At 2am, I have to ask myself what the hell was I thinking. Why would I have missed this sqauwling? Indeed, what is there to miss? No longer is a shuffle sufficient; now she wants to be cradled again. But she is very particular about her cradling stance: testily, she flings herself back and forth like a St Vitus sufferer trying out mattreses in a Sealy shop. Having eventually found a comfortable position(inevitably, one that forces me to bend my neck so that my ear touches my shoulder), she starts her wail. "I don't see what you have to cry about," I mutter sharply under my breath. "Here you are, being rocked by a human hammock - the height of comfort. If anyone deserves to be crying it is the human hammock who would far rather be horizontal."

Then starts the sucking.
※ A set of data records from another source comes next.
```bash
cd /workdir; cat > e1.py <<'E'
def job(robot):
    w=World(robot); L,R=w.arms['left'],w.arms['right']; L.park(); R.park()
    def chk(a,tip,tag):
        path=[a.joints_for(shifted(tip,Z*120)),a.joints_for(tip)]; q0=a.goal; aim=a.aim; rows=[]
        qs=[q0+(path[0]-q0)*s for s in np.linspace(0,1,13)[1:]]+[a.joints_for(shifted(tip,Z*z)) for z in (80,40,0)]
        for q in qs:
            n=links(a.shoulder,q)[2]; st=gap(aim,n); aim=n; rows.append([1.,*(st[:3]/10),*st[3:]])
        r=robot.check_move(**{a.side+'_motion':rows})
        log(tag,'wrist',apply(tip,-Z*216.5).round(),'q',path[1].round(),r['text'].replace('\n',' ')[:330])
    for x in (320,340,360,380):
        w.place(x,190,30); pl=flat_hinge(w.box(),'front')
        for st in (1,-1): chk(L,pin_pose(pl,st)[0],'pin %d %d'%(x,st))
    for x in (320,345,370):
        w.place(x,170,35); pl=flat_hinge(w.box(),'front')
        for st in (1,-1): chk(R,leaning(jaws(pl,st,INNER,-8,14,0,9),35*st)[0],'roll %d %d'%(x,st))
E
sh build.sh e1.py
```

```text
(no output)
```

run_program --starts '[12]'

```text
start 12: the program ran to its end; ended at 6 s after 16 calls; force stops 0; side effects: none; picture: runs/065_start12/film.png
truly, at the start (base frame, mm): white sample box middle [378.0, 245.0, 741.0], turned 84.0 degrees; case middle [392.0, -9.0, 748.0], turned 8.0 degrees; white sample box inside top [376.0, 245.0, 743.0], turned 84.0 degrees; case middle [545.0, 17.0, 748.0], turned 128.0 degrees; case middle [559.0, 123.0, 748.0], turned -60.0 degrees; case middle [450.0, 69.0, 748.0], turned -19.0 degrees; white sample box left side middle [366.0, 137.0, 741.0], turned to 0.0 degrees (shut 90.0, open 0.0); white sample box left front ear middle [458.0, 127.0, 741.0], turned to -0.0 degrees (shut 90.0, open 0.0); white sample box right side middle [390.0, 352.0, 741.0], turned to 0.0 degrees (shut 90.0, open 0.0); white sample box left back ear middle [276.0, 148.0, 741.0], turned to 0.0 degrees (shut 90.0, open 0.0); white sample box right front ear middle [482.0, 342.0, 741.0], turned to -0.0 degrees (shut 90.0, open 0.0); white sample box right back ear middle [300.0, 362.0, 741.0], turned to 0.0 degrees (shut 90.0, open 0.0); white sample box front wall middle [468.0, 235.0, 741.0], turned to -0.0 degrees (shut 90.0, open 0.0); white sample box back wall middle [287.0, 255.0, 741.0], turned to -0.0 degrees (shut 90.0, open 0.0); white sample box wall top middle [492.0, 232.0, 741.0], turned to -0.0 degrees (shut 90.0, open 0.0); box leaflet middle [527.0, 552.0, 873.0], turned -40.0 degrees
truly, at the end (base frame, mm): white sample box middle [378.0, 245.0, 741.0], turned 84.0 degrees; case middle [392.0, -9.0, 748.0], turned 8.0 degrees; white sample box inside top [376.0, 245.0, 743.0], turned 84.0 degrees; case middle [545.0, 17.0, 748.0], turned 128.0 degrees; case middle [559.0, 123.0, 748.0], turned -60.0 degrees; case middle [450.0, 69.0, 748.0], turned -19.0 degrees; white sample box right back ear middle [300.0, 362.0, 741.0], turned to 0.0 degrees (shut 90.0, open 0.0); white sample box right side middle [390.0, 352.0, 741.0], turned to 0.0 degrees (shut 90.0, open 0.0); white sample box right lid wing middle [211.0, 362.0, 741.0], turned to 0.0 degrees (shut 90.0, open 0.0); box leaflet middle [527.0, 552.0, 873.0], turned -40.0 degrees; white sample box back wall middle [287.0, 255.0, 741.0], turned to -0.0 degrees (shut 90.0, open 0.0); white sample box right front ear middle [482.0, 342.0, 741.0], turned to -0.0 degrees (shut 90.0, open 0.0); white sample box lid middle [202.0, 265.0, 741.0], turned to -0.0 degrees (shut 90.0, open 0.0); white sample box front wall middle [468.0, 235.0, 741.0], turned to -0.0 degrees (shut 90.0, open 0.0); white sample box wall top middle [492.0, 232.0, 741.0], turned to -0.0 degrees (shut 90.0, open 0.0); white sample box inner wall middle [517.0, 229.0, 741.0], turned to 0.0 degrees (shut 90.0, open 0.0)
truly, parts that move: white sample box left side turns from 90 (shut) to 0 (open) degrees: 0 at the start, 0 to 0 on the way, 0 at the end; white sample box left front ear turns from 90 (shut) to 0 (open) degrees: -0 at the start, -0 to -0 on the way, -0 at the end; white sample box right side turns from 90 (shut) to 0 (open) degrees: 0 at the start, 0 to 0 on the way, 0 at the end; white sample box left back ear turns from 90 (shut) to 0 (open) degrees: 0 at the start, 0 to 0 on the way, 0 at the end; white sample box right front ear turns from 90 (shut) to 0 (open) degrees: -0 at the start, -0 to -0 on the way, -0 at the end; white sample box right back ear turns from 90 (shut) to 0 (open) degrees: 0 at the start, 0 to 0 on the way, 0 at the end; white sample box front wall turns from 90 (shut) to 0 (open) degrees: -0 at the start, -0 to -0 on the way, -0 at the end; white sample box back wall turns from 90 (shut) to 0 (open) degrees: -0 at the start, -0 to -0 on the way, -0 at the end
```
Now, I have tried repeatedly to give Leya a dummy. The last time, she took it out of her mouth, gave it an appraising look, and stuck it back in - the wrong way round. And then decided she prefers me. I am beginning to feel self-conscious - is my entire person breat-shaped? Is this why she fastens her lips on my nose, my knees, my arms - any part of me she can get a handle? I have more hickies now than when I was a drunken first year student with an undiscerning eye.

Finally, the sucking stops - and now, the sleep sound sets in. "Stop that," I order, thinking that she sounds like one of Khalisi's dragons with a stomach ache. We rock some more. I finally dare to put her down - she glares at me through closed lids and whines. I pick her up. We start the process again. "I can't understand how anyone possibly puts themselves through this twice," I think poisonously.

The night wears on, with this sequence repeating on and on, until finally it is morning. Order is once more restored to the little kindgom. The mommy, unpsycho once more, goes into the little baby's room to find her smiling and gurgling. There is kissing and hugging and lots of love...but in the shadows, the threat of the 6pm monstermorphosis looms.